Длинная игла в небе совсем погасла.
- В тыл полетел, эшелоны все ищет.
Стоит красавец, сажень косая росту, плечистый, стройный, пышет алая фуражка; до самой земли кривая кавказская, похожая на ятаган, шашка, вся в серебре, с чернью. Весь он затянут, все в нем кокетливо-воинственно и отважно. Чувствуется лихой кавалерист.
- Вот приходится со своими же поляками воевать. Да, я - поляк из Вильны.
- Как они дерутся, поляки-то?
- Да как вам сказать, есть пехотные части стойко бьются, а кавалеристы наших атак не принимают. Два раза водил свой конный отряд в атаку, оба раза не приняли, показали тыл. А одеты - один шик. Тут, - он провел пальцем вокруг горла, - оторочено черным барашком; в таких коротких затянутых мундирчиках - загляденье. Конечно, в общем, сейчас дерутся хорошо, но как только нас подопрут резервами, разобьем, у меня нет сомнений. Только вот, злодеи, мучают наших пленных, такие пакости делают. Я сам видел трупы наших пленных красноармейцев; знаете, не хочется и рассказывать, что проделывают! Что турки когда-то.
Толпа красноармейцев, сгрудившаяся вокруг, тяжело молчала, не глядя друг на друга.
- А по-моему, так, - заговорил кавалерист, - пленных брать, кормить-поить, хорошо обходиться, а сколько наших изуродуют, столько ихних, так же с этими сделать и положить в халупе, а самим уйти и записку оставить. "Смотрите, мол: вы наших - и мы ваших, как раз столько же, не больше, не меньше".
- Верно. Так… - загудели кругом голоса, и красноармейцы оживились.
- А у нас, на Восточном фронте я был, - заговорил небольшого роста красноармеец, с большими ушами и хитроватыми на несмеющемся лице глазами, сухопарый и подвижной, должно быть, из рабочих, - так что делалось? Казаки резали из спины наших пленных ремни, выжигали на груди звезду, закапывали живыми. Ну, мы в долгу не оставались. Так и шло. А потом додумались: взяли в плен целый полк - бородачи, зверье. Грязные, обовшивели, оборванные. По-волчьи глядят из-под насупленных бровей, ждут расправы. Ну, комиссар послал их перво-наперво в бани. Вымылись, дали им чистое белье, одежду, а когда вышли из бани, встретили оркестром; как грянули, они обалдели: стоят, разинули глаза, ничего не понимают. А вечером устроили им митинг, рассказали, что они нам братья - только глаза им заволокло. Повели в театр кинематограф, концерт устроили.

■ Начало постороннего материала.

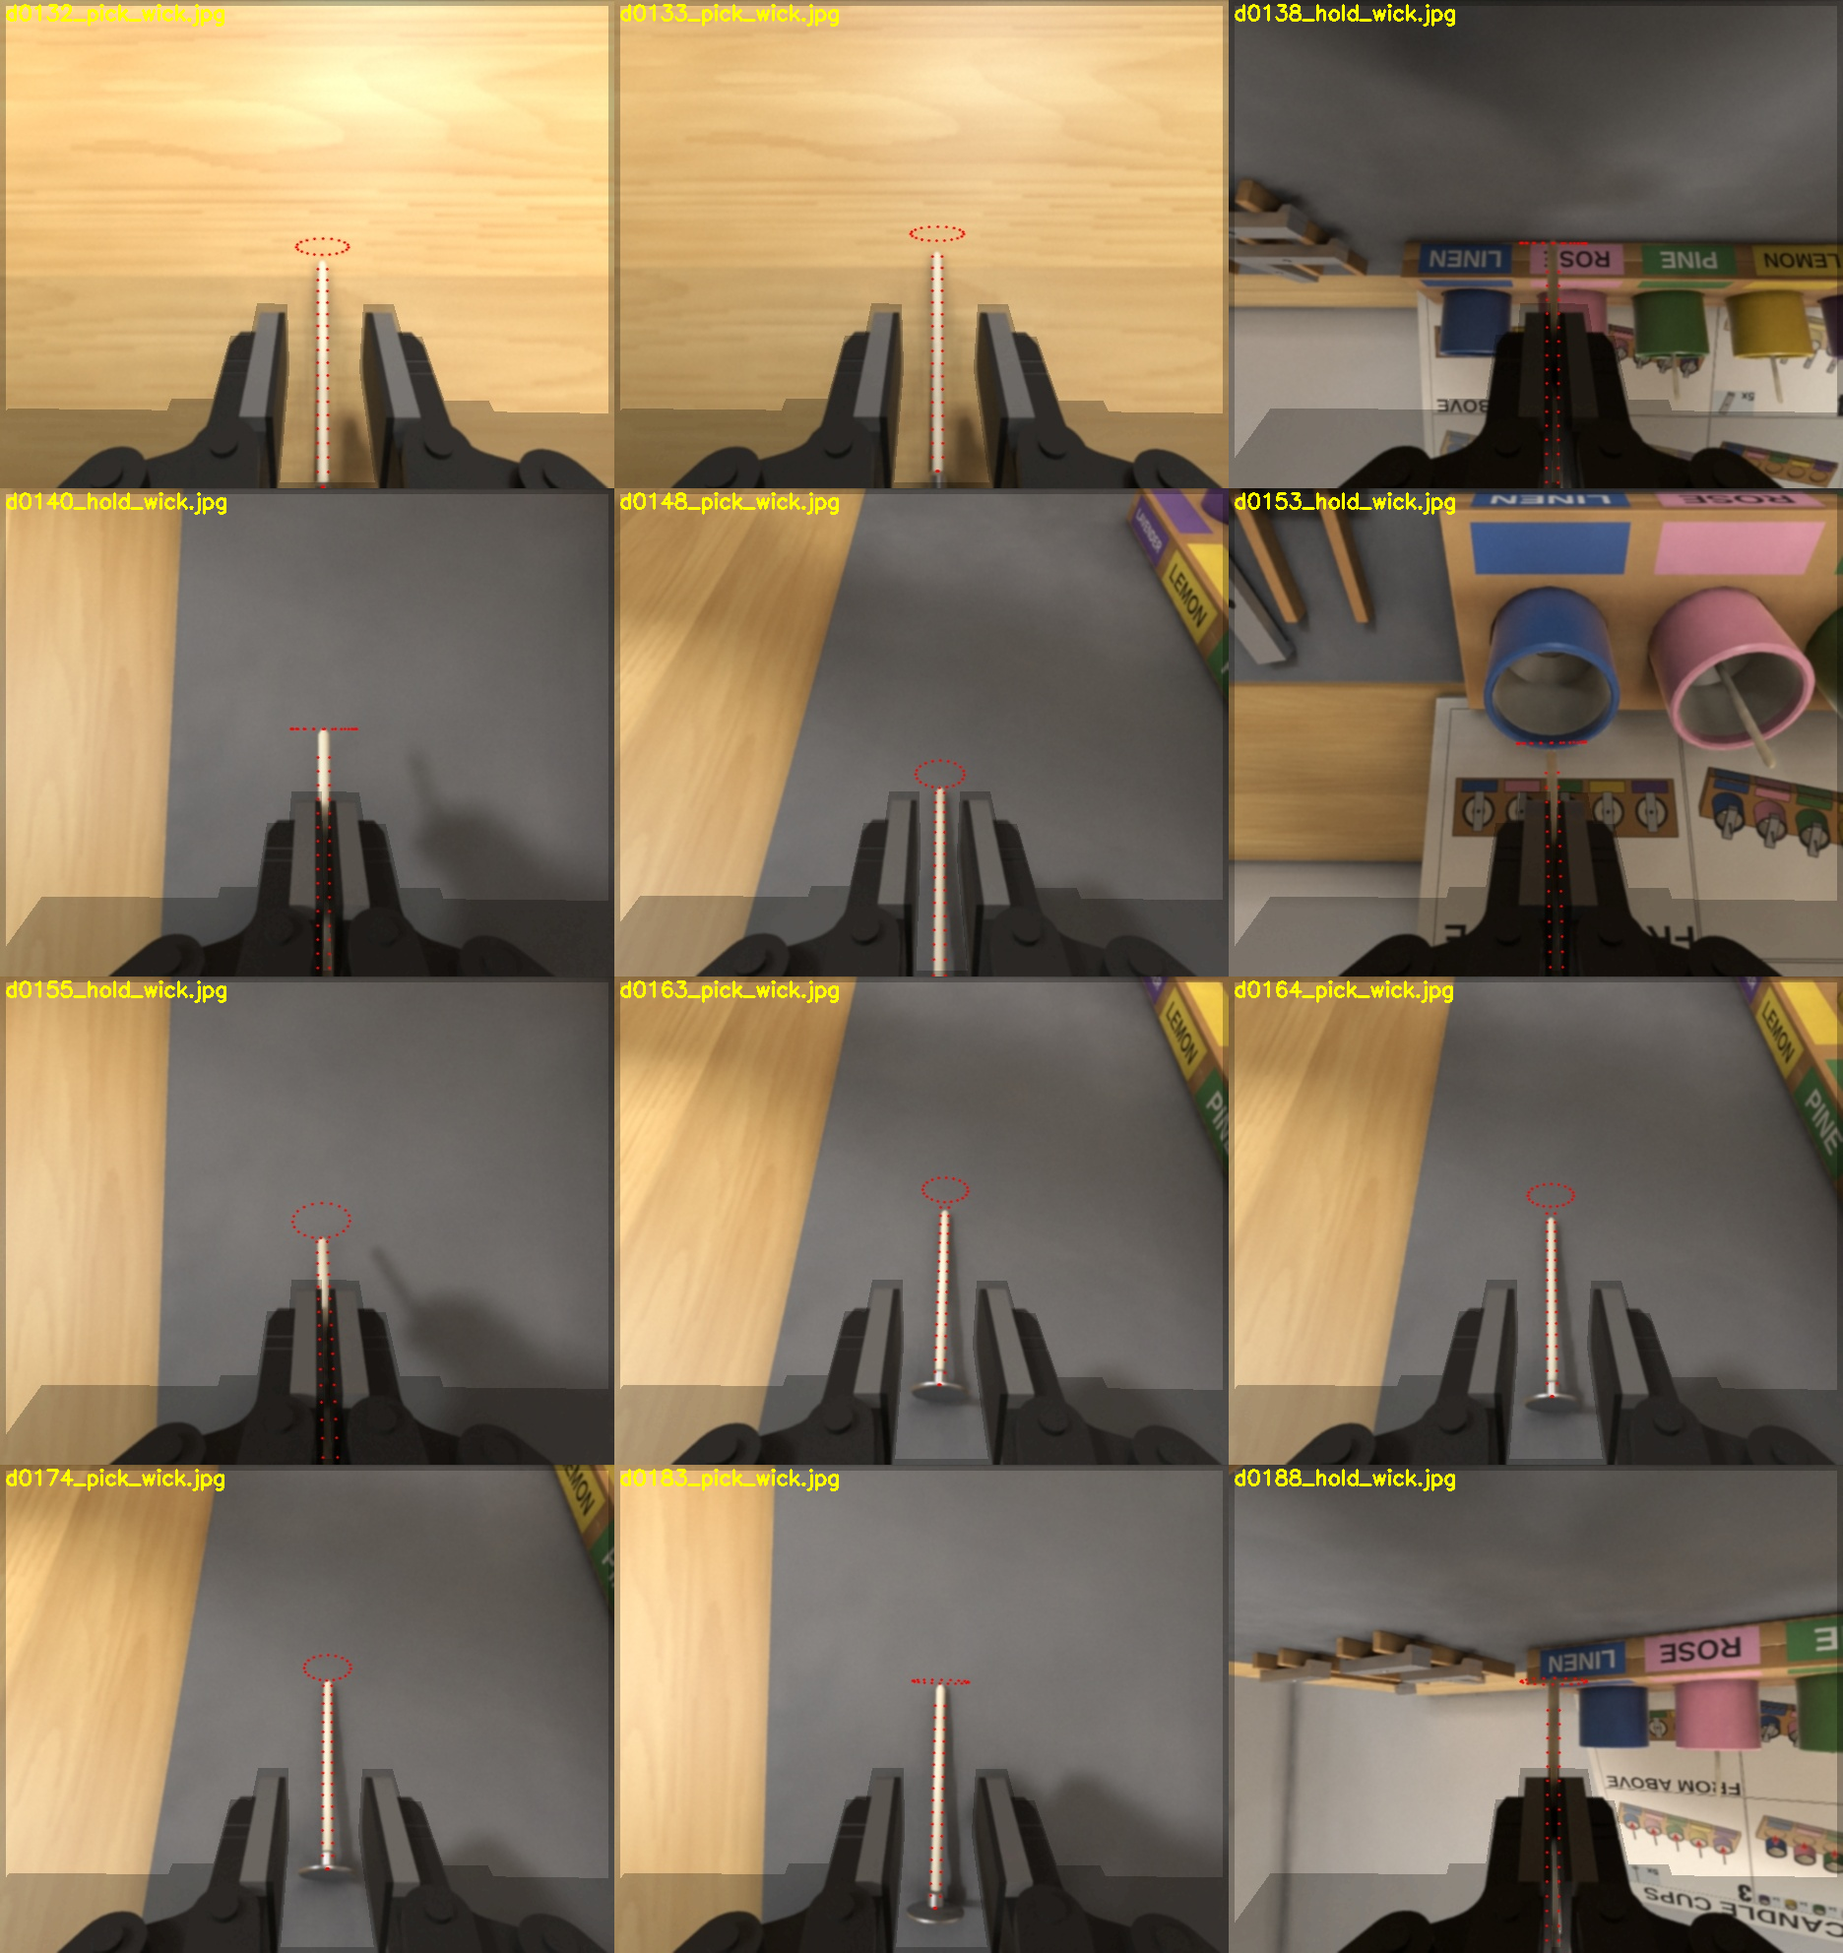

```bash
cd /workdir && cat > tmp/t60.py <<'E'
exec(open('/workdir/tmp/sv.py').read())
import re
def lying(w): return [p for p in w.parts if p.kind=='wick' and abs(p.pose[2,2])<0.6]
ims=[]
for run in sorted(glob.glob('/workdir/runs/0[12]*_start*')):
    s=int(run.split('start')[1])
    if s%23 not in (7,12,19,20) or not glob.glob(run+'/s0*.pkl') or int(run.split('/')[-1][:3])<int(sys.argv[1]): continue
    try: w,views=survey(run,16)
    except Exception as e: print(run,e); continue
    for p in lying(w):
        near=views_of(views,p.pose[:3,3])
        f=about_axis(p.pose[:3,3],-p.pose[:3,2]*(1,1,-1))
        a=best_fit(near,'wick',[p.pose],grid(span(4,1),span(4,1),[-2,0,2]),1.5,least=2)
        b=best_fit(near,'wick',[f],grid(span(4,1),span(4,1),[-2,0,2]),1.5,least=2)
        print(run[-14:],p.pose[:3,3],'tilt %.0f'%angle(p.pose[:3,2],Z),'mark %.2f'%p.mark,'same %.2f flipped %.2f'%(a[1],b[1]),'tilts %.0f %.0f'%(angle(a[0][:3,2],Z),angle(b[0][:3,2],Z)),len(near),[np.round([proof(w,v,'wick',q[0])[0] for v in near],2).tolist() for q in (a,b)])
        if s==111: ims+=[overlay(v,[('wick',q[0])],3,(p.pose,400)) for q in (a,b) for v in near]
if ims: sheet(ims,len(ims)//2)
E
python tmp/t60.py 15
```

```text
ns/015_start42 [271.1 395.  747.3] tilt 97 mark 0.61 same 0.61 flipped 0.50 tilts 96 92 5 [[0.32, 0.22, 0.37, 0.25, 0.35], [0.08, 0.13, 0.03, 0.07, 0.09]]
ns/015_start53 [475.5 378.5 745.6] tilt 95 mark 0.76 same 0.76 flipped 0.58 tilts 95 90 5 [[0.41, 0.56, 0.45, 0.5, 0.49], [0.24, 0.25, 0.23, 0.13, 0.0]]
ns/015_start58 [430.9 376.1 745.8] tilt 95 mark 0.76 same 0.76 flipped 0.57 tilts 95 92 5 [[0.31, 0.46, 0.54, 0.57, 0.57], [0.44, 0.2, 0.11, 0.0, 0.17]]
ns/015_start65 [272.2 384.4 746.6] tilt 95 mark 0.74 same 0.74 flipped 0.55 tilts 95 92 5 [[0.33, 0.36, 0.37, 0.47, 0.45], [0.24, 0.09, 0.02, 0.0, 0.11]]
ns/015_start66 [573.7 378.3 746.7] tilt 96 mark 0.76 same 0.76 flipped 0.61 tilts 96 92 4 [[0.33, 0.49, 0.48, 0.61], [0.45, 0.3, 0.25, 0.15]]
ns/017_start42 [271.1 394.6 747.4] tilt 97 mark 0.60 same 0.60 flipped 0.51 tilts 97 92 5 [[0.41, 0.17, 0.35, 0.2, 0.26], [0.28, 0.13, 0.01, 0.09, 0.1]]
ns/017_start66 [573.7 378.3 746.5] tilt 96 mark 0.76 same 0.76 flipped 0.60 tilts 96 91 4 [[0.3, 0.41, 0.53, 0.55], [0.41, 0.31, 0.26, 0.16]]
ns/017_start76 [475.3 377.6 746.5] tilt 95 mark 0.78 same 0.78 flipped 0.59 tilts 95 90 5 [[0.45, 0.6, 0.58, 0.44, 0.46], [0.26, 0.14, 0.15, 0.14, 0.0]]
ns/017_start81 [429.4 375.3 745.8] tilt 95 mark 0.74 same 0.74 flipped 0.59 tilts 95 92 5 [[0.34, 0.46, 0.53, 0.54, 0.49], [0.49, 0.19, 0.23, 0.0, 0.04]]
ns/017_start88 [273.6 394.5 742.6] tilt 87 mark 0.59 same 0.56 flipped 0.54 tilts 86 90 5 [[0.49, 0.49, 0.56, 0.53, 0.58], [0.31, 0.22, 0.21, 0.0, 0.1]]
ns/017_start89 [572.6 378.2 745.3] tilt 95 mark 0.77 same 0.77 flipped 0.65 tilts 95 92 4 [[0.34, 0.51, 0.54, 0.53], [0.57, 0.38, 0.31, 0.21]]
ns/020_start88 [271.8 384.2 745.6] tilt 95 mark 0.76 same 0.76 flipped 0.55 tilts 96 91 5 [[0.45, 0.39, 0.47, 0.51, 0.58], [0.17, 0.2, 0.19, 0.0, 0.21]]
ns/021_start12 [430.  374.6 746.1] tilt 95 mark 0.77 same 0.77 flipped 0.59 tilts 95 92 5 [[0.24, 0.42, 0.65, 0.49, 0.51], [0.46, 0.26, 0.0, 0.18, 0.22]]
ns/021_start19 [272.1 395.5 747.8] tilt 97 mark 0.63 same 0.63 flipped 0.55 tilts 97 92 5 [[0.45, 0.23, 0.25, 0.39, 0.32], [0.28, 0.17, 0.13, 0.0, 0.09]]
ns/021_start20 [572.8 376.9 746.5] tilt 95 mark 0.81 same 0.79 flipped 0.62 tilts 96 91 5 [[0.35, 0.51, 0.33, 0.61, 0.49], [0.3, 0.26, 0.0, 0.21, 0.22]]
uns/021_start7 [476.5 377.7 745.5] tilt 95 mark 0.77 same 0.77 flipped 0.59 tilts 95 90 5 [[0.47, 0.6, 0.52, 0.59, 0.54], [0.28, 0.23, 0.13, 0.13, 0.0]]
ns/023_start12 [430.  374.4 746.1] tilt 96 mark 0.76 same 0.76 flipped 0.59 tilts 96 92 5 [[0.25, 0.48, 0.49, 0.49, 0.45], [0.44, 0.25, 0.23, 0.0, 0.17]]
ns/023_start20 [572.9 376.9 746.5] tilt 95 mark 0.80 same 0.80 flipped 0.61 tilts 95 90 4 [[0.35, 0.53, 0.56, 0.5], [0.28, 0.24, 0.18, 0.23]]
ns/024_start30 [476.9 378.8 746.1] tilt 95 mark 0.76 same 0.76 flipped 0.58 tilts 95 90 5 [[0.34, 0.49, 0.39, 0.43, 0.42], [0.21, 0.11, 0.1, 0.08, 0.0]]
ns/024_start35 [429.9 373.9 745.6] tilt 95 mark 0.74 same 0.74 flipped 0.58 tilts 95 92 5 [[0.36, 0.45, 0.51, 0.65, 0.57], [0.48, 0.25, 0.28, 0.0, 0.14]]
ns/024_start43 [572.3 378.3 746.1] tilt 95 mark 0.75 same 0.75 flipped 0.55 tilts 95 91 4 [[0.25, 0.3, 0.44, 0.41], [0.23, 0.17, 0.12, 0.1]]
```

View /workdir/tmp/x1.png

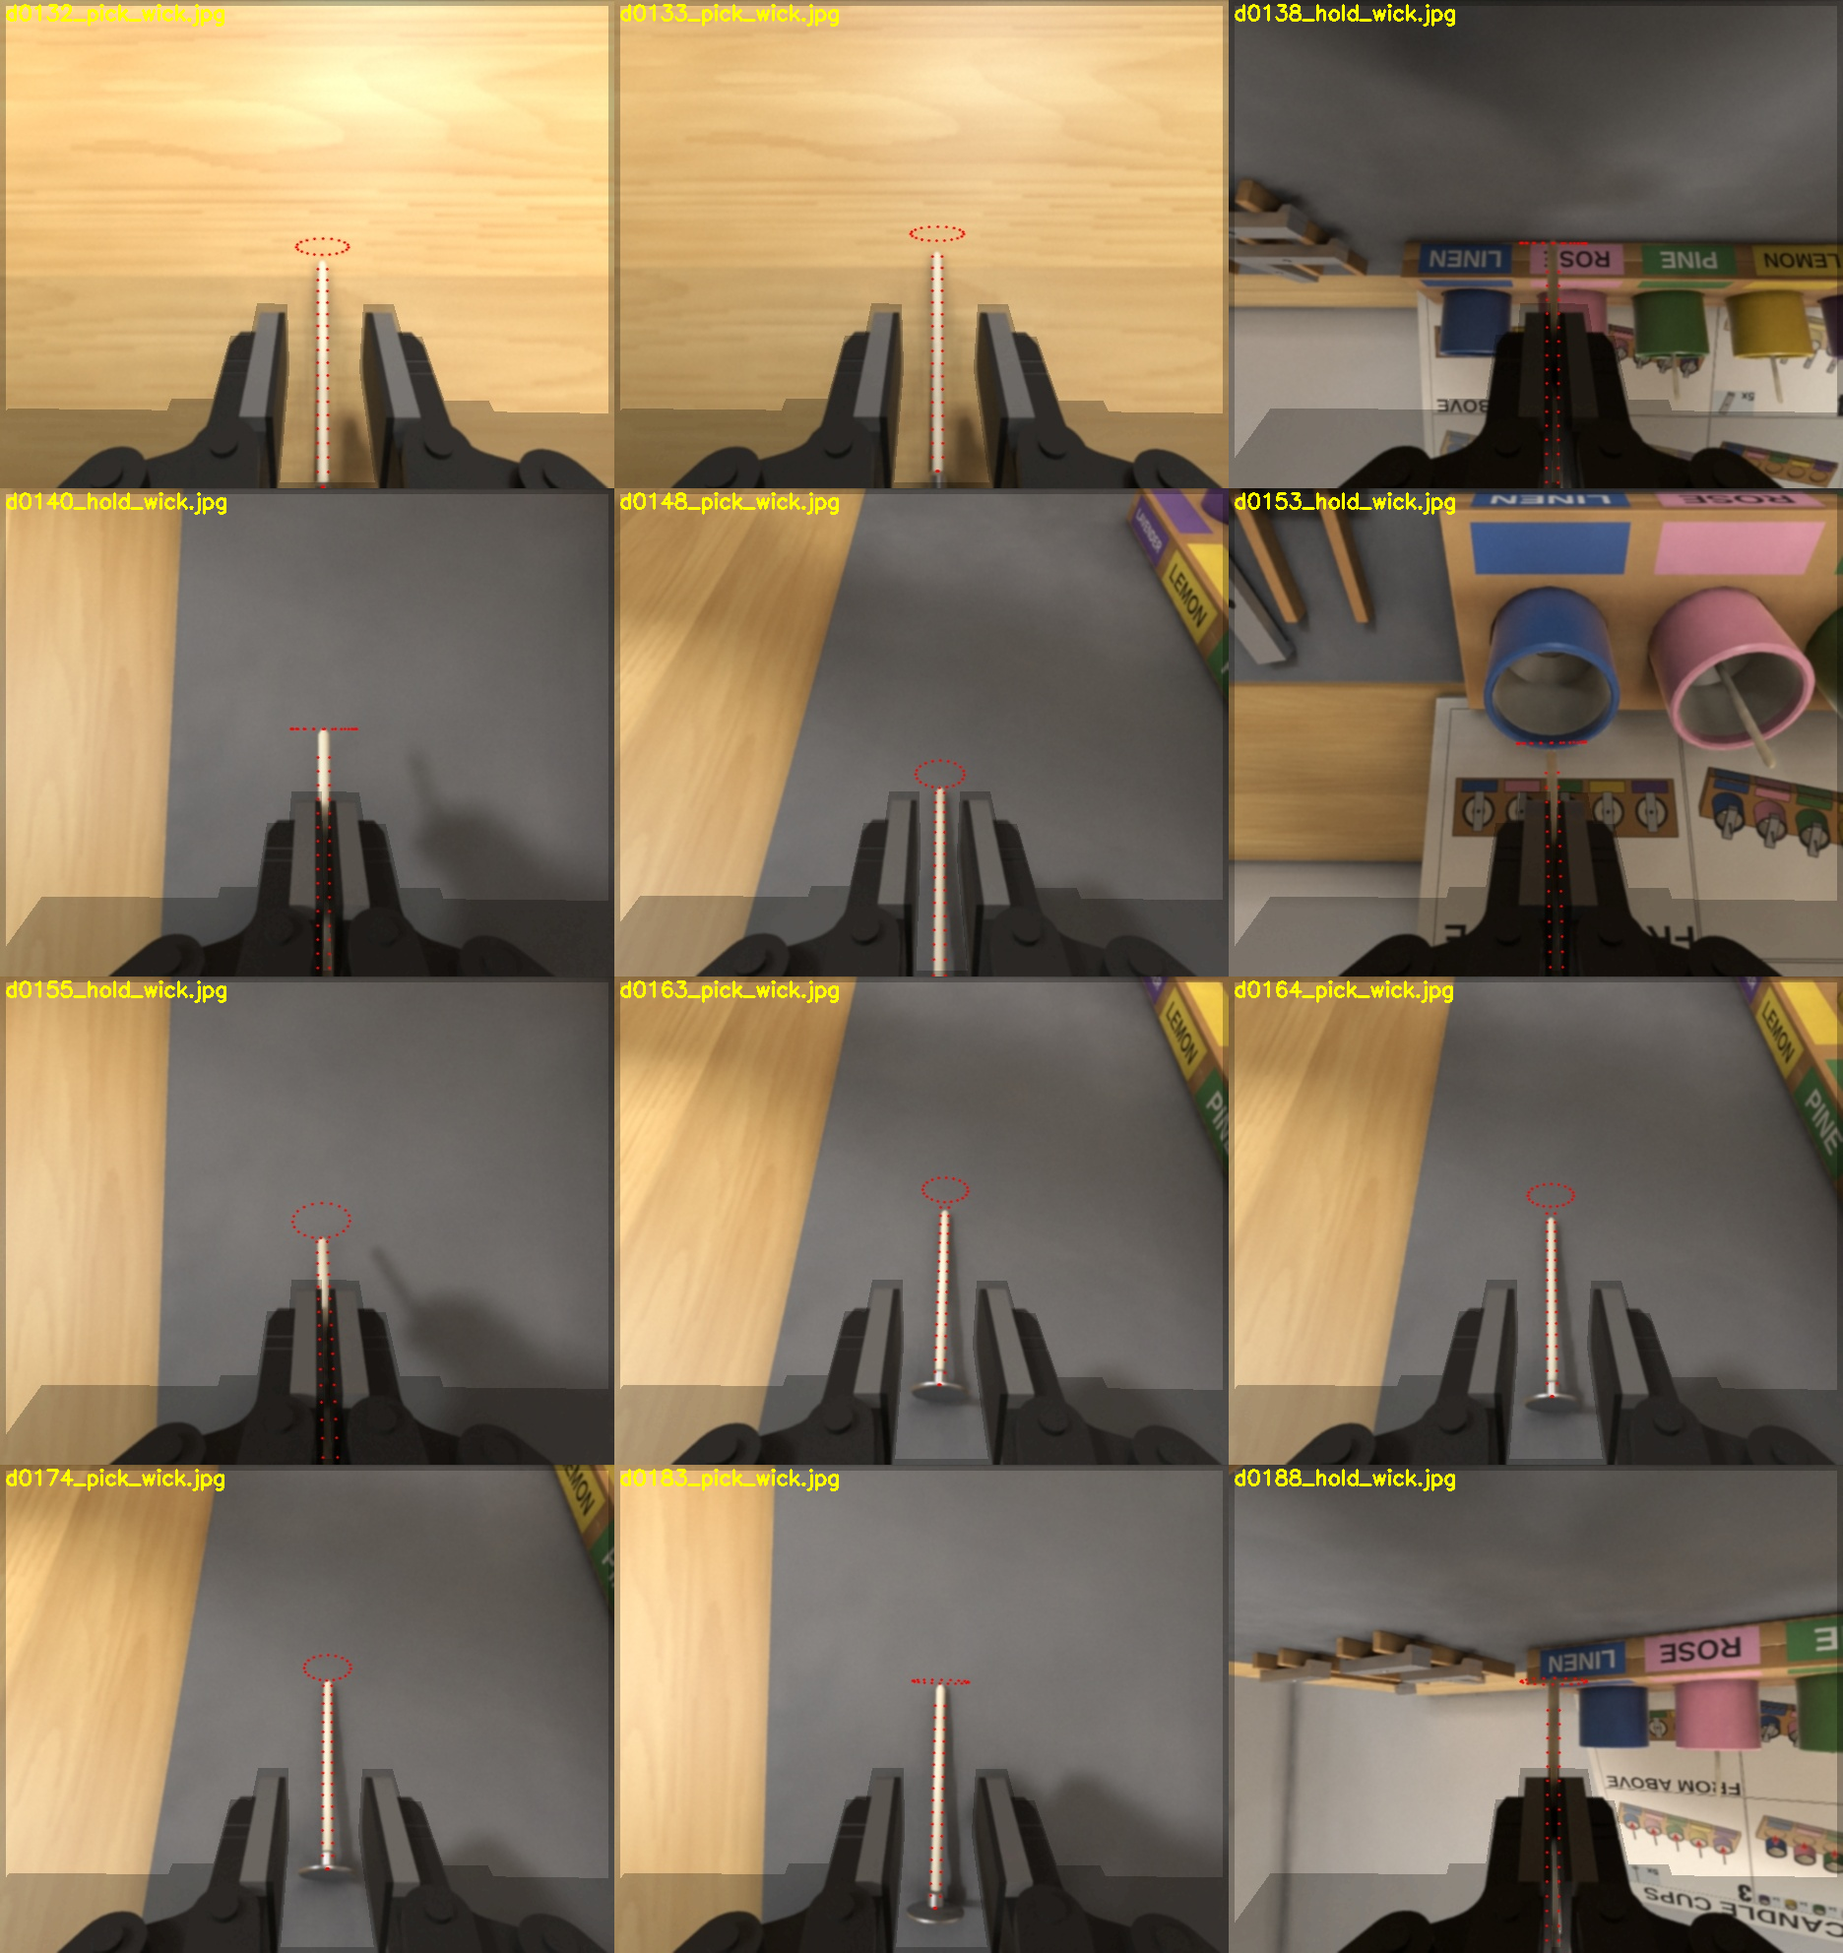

Так сами, когда пришли в себя от изумления, все встали, как один человек, в Красную Армию и, как звери, дрались со своими, с белыми.
Красноармейцы молчали, вопросительно поглядывая друг на друга, не умея определить своего отношения к рассказанному.
- То есть, - сказал кавалерист, - они наших будут уродовать, а мы их будем угощать?
- Товарищ, - сказал со смеющимися глазами, - чего ты, десять лет хочешь воевать?
- Как!
- Да ежели мы им носы и все прочее начнем резать, так ведь они, как звери, будут драться до самой Варшавы: сколько нашего брата поляжет! А если по-братски с пленными, после первого хорошего нашего удара рассеется вся армия, вот посмотрите.
И странно, по толпе пробежало оживление, засверкали улыбки, и дружно загудело:
- Ясное дело.
- Отдан приказ не трогать, ну и не трожь…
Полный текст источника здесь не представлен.